Bitcoin ETFs Experience Strong Inflows

Bitcoin ETFs had an impressive week with significant net inflows surpassing $2.2 billion from Feb. 12–16, outpacing inflows received by any other among the 3,400 ETFs available in the United States, according to Bloomberg analyst Eric Balchunas.

BlackRock’s iShares Bitcoin Trust Leads Inflows with Fidelity and Ark Bitcoin ETFs See Significant Inflows

BlackRock’s iShares Bitcoin Trust (IBIT) dominated the scene, attracting positive flows of $1.6 billion over the week, according to data from BitMEX Research. Notably, $IBIT alone has taken in $5.2 billion year-to-date, representing 50% of BlackRock’s total net ETF flows out of 417 ETFs.

Fidelity’s Wise Origin Bitcoin Fund saw substantial inflows, attracting $648.5 million over the last five trading sessions. Similarly, the Ark 21Shares Bitcoin ETF garnered $405 million, while the Bitwise Bitcoin ETF pulled $232.1 million in capital inflows during the same period.

However, the Grayscale Bitcoin Trust witnessed outflows, hampering the overall performance of the newly approved spot Bitcoin ETFs. The fund experienced $624 million in withdrawals from Feb. 12–16, continuing the trend of investor sell-offs. Since its conversion to a spot ETF on Jan. 10, Grayscale’s fund has seen over $7 billion in capital outflows.

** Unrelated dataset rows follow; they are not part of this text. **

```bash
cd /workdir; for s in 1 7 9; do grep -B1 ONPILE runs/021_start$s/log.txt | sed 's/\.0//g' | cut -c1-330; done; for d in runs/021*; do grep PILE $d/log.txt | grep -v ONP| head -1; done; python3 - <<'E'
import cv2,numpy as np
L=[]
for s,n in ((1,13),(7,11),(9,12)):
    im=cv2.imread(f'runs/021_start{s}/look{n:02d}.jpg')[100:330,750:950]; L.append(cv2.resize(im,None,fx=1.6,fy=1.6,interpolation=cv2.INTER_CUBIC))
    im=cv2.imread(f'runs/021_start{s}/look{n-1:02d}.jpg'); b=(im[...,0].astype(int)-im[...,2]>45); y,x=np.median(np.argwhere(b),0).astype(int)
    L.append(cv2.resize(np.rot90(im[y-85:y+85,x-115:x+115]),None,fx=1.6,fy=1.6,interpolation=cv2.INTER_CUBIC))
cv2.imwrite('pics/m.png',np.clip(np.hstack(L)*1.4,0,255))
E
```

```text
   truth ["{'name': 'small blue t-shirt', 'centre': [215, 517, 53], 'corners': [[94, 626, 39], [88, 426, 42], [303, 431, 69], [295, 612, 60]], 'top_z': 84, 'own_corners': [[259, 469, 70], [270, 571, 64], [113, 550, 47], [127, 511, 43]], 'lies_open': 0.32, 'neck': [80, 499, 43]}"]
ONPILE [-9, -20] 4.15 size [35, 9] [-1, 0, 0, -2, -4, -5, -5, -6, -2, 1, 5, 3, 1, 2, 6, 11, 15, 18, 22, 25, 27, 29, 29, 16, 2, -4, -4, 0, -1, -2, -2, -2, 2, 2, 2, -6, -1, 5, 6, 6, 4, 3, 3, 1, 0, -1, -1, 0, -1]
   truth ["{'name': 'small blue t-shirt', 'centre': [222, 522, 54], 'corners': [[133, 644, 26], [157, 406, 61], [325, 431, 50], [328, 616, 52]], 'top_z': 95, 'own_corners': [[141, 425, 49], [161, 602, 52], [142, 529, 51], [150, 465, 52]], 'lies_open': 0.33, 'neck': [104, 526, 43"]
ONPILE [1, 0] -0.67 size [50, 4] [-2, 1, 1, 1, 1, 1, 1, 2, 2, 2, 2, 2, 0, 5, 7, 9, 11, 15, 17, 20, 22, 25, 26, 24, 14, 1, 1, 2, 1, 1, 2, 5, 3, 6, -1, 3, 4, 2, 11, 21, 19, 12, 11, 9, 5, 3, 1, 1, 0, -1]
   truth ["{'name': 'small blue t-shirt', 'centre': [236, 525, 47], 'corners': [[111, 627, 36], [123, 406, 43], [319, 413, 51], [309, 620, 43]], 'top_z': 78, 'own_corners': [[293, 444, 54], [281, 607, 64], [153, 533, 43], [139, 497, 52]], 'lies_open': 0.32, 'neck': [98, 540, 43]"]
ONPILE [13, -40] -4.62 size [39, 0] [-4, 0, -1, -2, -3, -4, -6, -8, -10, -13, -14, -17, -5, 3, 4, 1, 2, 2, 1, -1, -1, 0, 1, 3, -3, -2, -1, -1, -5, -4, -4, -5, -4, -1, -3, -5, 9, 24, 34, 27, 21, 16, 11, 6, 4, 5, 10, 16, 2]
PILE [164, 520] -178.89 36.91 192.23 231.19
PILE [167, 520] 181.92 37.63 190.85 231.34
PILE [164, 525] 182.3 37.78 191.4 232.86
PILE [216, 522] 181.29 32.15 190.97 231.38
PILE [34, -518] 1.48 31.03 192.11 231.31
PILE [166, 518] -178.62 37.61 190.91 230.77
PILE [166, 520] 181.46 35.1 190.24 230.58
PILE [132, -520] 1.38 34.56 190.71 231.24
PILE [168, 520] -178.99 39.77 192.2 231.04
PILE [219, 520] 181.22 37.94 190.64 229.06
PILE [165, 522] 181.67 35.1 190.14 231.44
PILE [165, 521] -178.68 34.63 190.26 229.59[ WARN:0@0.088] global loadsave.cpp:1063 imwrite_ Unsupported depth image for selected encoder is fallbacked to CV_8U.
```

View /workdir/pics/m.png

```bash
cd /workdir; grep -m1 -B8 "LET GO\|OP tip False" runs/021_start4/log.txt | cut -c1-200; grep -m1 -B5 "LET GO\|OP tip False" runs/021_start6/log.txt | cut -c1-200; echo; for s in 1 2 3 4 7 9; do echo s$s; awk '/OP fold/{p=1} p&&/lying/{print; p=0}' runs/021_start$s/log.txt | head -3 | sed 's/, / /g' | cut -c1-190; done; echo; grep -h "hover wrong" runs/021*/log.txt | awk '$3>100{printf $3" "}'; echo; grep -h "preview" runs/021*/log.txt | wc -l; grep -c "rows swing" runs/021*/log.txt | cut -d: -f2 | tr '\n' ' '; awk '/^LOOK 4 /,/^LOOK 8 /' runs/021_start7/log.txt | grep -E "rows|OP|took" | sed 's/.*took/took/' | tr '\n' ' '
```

Major banks and financial institutions are also paying attention to the new ETFs. In a Feb. 14 letter, a trade group coalition representing Wall Street’s biggest firms urged the SEC to consider modifications to the Staff Accounting Bulletin 121, aiming to allow banks to act as custodians of BTC funds.

Impact on Bitcoin’s Price

The approval of spot Bitcoin ETFs by the U.S. Securities and Exchange Commission (SEC) on Jan. 10 is believed to be one of the driving factors behind Bitcoin’s recent price gains. The cryptocurrency has surged 91% in the past four months, reflecting positive market sentiment.

During the week, Bitcoin gained nearly 7%, reaching $51,434 at the time of writing and showing a 24% increase in February.